Museum of Fun

Remember the last time you went to a museum exhibit, it probably wasn't any fun because there were signs everywhere that said, "Do not touch." That disappointed you because you wanted to touch the fragile bones of the 3 million year old dinosaur and the feathers of an ancient Hawaiian cloak, but you couldn't. Fortunately, not all museum exhibits are like that. At the Bishop Museum, there was an exhibit that encouraged you to not only touch, but also play with every display.

A volunteer teaches a young girl to control the robotic arm

The Oregon Museum of Science and Technology exhibit, "Engineer It!" is a group of fun, interactive, and educational displays that the whole family can enjoy. The "Engineer It!" exhibit helps kids and adults discover the fun and exciting sides of engineering.

On the opening day of the exhibit, the University of Hawai'i College of Engineering was asked by the Bishop Museum to present a few interactive displays of their own. The College of Engineering did not disappoint those who came to see the exhibit. Engineering students and professors volunteered their time to help fascinate the curious minds of children.

The first display showed how to construct a durable three-truss bridge. The student and faculty volunteers taught eager children how to put the bridge together. At the same time, children learned the basic engineering concepts of tension and compression. After the construction of the bridge was complete, the children were able to crawl through the bridge to test what their efforts had accomplished.

The other display allowed exhibit visitors to control an expensive, high-tech robotic arm. The robotic arm could be programmed to do various tasks or be manipulated by a controller. Those who had the opportunity to control the arm were given the task of picking up and moving around various objects. As for the "Engineer It!" exhibit, it was split up into three areas: Water, Structures, and Wind.

The Water section consisted of stainless steel water tanks where visitors could learn about buoyancy and propulsion. They could design a boat hull by choosing a bow and stern and test the boat for speed in one of the tanks. Visitors could also build rubber band-powered paddleboats with a different numbers of paddles or design a sailboat and test it in a tank with a wind fan.

Future engineer or someone who just wants to play with toys?

The Structures area was made up of shake tables that simulate earthquake conditions, freestanding bridge building activities, and basic activities with pulleys and gears. Visitors could construct a 4-story building and test it for earthquake survivability on a shake table or build a 6-foot tall structure and see if it could withstand a one minute simulated earthquake on the walk-in earthquake platform. If it didn't survive, they could learn how to make it more stable by using cross bracing and shear walls. Visitors could also use a cargo crane to load cargo from a dock to a ship and build bridges using a computer program, paper supports, or wooden blocks and test the bridge for stability.

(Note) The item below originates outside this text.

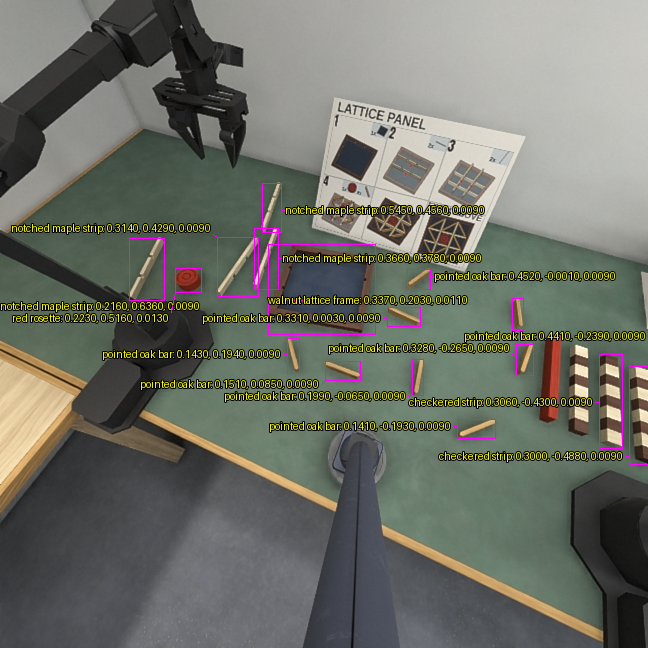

The Wind section consisted of wind tunnels where visitors could explore aerodynamics. Exhibit visitors could design race cars and judge the car's wind resistance with an electric timer. They could also design and test the propeller for a wind generator and then measure its success in generating energy or make paper airplanes and test it a wind tunnel.

The "Engineer It!" exhibit was a great success, but most importantly, it was a great opportunity for kids, both young and old, to have fun and learn something at the same time.